Unit 1: Revision of Electric Circuits and Components
Summary:
Cells in Series:
● - Cells in series increase the voltage in a circuit.
● - Higher voltage makes lamps shine brighter.
Cells in Parallel:
● - Cells in parallel increase energy capacity.
● - They keep the circuit running longer but don't increase voltage.
Lamps in Series:
● - Lamps connected in series are less bright than a single lamp.
Lamps in Parallel:
● - Lamps connected in parallel shine as brightly as a single lamp.
Logic Gates:
● - AND logic gates use switches connected in series.
● - OR logic gates use switches connected in parallel.
Conventional Current:
● - Electric current moves from the positive terminal to the negative terminal.
● - This flow is known as conventional current.
Ohm's Law:
● - Current is proportional to potential difference, provided resistance is constant.
● - Useful for circuit calculations.
Component Symbols:
● - Cells, lamps, and switches in series/parallel circuits.
● - Comparing brightness in different circuits.
,Self Test Questions:
1. What happens to the voltage in a circuit when cells are connected in series?
2. Explain how cells connected in parallel affect the energy capacity in a circuit.
3. Why do lamps connected in series shine less brightly?
4. How are AND logic gates constructed, and what is their purpose?
5. Describe the direction of conventional current in an electric circuit.
Answers:
1. Cells in series increase the voltage in a circuit, making lamps shine brighter.
2. Cells in parallel do not affect voltage but increase energy capacity, extending the circuit's run time.
3. Lamps connected in series are dimmer because they share the voltage.
4. AND logic gates use switches connected in series to create an output only when all inputs are ON.
They are used for specific conditional actions.
5. Conventional current flows from the positive terminal of the cell to the negative terminal in an electric
circuit.
Unit 2 Ohm's Law and resistance
Summary:
Ohm's Law:
● - Ohm's Law states that current strength in a conductor is directly proportional to the potential
difference across it if the resistance remains constant.
● - The formula for Ohm's Law is V/I = R, where V is voltage (measured in volts), I is current
strength (measured in amperes), and R is resistance (measured in ohms).
Calculating Voltage, Current, and Resistance:
● - You can use the formulas V = I x R, I = V/R, or R = V/I to calculate voltage, current, or
resistance in electric circuits.
Resistor Color Codes:
● - Resistors have a color code with bands representing their resistance value.
, ● - The accuracy rating of resistors can be 2%, 5%, or 10%, indicated by the color of the fourth
band.
Decoding Resistor Color Codes:
● - Use a decoder chart to read the color bands on a resistor.
● - For example, green (band 1) represents 5, orange (band 2) represents 3, and red (band 3)
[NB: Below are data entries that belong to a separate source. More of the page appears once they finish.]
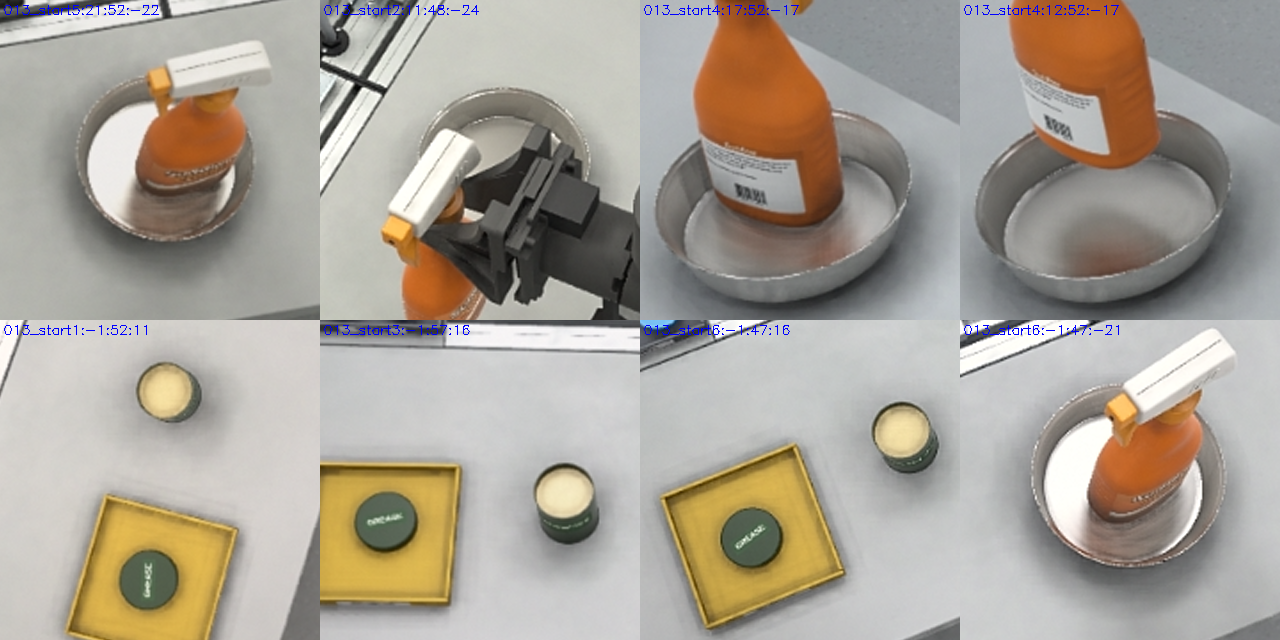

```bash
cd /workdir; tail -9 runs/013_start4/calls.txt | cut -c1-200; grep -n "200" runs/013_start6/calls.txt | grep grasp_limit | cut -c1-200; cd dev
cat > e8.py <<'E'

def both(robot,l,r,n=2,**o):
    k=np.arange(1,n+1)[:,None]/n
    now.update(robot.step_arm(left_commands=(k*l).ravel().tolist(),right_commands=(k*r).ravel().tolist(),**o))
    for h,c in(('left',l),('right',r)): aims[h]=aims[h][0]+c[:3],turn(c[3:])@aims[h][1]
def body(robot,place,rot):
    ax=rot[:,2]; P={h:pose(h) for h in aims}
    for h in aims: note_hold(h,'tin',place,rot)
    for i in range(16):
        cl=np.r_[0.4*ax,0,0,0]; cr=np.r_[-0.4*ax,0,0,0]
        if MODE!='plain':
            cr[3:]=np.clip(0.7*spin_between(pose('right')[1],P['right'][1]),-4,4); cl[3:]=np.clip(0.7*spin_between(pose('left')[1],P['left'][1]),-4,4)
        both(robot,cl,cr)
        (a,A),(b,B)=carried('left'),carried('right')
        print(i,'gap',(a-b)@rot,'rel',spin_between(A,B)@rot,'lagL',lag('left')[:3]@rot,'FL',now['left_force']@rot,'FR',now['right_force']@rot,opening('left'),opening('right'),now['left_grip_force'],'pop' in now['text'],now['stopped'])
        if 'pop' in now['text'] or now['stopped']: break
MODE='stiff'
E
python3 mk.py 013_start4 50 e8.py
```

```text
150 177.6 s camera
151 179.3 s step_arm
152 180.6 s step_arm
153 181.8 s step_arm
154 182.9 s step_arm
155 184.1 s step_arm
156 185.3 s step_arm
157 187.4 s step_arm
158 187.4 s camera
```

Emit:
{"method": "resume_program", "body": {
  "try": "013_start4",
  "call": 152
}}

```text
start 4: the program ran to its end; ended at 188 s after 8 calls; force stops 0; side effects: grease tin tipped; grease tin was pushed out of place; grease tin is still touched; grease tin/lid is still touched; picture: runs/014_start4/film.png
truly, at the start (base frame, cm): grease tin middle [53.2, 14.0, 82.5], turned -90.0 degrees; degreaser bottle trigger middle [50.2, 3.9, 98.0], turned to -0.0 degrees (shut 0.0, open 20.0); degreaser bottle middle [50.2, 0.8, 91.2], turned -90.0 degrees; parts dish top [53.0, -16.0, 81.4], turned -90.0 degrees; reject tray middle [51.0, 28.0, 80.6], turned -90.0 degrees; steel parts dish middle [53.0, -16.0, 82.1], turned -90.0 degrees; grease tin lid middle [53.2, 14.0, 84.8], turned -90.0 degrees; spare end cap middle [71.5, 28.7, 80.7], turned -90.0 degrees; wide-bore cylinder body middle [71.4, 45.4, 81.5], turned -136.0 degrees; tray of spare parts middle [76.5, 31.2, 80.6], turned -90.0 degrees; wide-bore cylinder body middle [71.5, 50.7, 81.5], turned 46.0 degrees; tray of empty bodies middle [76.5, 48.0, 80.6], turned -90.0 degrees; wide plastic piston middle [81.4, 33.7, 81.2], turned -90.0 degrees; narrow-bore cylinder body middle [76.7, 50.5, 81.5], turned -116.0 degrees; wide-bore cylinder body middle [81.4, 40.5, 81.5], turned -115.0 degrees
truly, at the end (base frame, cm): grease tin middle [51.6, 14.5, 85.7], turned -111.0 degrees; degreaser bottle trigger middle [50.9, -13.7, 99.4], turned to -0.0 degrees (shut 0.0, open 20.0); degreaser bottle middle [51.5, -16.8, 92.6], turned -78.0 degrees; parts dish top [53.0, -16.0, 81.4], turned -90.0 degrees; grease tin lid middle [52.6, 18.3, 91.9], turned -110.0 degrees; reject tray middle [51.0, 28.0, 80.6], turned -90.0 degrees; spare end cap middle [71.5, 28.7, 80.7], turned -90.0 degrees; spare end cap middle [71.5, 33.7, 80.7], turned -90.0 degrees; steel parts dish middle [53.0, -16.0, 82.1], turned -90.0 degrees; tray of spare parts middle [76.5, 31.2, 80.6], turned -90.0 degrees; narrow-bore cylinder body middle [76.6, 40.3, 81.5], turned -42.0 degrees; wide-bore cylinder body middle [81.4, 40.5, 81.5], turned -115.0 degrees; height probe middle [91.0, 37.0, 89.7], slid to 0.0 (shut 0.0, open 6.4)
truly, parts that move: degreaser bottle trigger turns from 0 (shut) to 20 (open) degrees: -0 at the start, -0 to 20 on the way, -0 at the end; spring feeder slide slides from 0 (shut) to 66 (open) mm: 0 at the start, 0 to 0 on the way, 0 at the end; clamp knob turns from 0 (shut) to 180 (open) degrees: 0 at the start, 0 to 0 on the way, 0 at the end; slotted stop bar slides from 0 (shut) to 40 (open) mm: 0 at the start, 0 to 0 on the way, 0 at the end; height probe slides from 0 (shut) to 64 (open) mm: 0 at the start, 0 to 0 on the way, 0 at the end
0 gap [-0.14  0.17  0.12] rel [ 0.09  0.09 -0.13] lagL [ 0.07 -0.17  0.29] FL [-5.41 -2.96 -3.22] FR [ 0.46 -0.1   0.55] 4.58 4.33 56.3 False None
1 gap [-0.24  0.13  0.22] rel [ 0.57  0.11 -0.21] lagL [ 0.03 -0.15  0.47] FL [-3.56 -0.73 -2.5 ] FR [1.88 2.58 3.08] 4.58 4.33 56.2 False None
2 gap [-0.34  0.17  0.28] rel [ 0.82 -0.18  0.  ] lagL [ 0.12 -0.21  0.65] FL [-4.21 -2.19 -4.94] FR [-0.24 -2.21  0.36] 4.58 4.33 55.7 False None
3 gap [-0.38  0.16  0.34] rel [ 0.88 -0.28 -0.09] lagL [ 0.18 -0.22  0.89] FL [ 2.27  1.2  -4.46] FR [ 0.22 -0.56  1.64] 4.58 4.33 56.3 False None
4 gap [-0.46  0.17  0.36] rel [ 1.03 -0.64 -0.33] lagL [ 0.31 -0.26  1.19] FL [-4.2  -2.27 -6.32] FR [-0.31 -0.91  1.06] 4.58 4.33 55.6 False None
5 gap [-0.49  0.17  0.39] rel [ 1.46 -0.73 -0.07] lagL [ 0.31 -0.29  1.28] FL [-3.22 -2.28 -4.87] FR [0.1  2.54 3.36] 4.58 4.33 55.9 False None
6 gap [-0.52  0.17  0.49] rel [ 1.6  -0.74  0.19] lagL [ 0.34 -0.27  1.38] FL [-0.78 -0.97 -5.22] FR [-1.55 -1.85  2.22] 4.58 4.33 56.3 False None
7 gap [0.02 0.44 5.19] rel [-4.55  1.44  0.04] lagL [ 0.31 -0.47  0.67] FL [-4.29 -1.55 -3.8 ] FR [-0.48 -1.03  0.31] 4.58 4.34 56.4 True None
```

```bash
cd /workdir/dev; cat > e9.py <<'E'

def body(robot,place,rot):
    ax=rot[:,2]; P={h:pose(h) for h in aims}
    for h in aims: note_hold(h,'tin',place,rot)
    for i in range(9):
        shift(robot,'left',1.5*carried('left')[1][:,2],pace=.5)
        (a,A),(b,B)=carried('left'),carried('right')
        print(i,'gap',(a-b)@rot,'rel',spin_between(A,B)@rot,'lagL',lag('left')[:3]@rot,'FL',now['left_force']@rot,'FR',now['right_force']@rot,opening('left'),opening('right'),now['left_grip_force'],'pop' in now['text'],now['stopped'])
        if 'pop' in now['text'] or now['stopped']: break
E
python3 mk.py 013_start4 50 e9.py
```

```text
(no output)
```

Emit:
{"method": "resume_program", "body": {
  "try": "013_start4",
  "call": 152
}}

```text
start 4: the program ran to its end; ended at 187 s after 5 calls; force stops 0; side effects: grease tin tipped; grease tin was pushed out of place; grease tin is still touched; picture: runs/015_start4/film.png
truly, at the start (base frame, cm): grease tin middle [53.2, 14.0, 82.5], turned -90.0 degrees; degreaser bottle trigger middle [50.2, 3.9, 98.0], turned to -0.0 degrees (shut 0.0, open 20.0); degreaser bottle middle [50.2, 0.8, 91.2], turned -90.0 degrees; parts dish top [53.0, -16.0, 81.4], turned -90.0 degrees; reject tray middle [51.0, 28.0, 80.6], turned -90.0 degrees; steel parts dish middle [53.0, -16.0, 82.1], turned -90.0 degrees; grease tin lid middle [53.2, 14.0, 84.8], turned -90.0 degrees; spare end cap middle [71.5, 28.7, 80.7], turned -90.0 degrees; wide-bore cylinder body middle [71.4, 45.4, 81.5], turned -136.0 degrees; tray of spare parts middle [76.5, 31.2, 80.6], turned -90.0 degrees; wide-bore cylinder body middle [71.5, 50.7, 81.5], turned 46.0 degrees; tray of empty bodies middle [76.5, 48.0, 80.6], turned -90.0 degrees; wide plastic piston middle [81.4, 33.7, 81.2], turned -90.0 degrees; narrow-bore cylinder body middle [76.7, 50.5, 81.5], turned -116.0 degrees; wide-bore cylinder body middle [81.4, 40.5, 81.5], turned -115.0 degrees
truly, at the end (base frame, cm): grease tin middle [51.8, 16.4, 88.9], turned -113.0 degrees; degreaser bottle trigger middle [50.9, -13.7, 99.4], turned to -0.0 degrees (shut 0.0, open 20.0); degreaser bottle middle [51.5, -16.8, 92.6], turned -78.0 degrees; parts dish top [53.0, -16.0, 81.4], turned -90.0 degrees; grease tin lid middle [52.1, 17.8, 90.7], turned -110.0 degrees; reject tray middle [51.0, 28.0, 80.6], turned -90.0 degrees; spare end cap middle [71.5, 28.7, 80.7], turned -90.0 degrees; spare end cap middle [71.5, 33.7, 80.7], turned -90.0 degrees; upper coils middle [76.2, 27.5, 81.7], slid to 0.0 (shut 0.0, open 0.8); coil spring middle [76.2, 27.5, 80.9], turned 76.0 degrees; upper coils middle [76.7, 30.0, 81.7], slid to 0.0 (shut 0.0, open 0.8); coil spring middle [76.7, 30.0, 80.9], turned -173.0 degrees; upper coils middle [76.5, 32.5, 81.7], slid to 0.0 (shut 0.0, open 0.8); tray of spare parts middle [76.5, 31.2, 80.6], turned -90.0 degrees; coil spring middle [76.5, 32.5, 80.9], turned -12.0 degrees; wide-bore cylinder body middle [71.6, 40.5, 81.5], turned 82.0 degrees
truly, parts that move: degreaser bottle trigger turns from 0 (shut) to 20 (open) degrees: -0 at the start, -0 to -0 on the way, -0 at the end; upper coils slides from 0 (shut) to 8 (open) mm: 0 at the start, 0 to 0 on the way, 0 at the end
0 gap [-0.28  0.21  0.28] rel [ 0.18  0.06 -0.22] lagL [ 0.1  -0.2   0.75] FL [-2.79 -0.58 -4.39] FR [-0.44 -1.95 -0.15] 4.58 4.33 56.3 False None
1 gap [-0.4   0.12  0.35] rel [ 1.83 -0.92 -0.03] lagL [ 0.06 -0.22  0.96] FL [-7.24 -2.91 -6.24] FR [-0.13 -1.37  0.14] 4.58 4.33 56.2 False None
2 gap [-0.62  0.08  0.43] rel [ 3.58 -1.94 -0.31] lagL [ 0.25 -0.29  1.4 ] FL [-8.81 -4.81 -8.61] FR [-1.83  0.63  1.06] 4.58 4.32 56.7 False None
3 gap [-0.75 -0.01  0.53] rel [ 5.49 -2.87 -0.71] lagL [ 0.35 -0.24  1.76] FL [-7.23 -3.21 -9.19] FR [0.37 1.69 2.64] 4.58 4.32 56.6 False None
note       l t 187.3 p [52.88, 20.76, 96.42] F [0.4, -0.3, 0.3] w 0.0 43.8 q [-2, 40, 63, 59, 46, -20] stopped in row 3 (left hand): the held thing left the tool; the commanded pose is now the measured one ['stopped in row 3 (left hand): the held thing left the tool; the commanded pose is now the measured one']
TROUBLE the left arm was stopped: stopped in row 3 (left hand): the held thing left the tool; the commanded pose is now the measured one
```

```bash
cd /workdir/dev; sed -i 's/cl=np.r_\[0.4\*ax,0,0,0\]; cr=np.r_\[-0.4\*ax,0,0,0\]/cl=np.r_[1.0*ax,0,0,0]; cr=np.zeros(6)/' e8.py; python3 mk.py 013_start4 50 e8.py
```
indicates two additional zeros. So, the resistance is 5300 ohms with a 5% accuracy rating.
Self Test Questions:
1. What does Ohm's Law state, and how is it represented mathematically?
2. Explain the units used to measure voltage, current strength, and resistance.
3. What are the three rearrangements of the Ohm's Law formula?
4. How can you calculate the resistance if you know the voltage and current?
5. How is the resistor's accuracy rating indicated in its color code?
Answers:
1. Ohm's Law states that current strength is directly proportional to potential difference if resistance is
constant. It is represented as V/I = R.
2. Voltage is measured in volts (V), current strength in amperes (A), and resistance in ohms (Ω).
3. The three rearrangements of Ohm's Law are V = I x R, I = V/R, and R = V/I.
4. To calculate resistance, use R = V/I when you know voltage and current.
5. The accuracy rating of a resistor is indicated by the color of the fourth band in the color code. Red
represents 2%, gold represents 5%, and silver represents 10%.
Summary
● Electric components are represented by symbols in circuit diagrams.
● Conventional current in a circuit moves from the positive terminal of the energy source to the
negative terminal.
● Cells connected in series increase the voltage across the circuit. Cells connected in parallel do not
increase the circuit voltage.
● Lamps connected in series shine less brightly than one lamp on its own.
● Lamps connected in parallel shine as brightly as one lamp.
● Switches connected in series form an AND logic gate.
● Switches connected in parallel form an OR logic gate.
● Ohm's Law states that the current through a conductor is directly proportional to the potential
difference across the conductor provided the resistance of the conductor remains constant.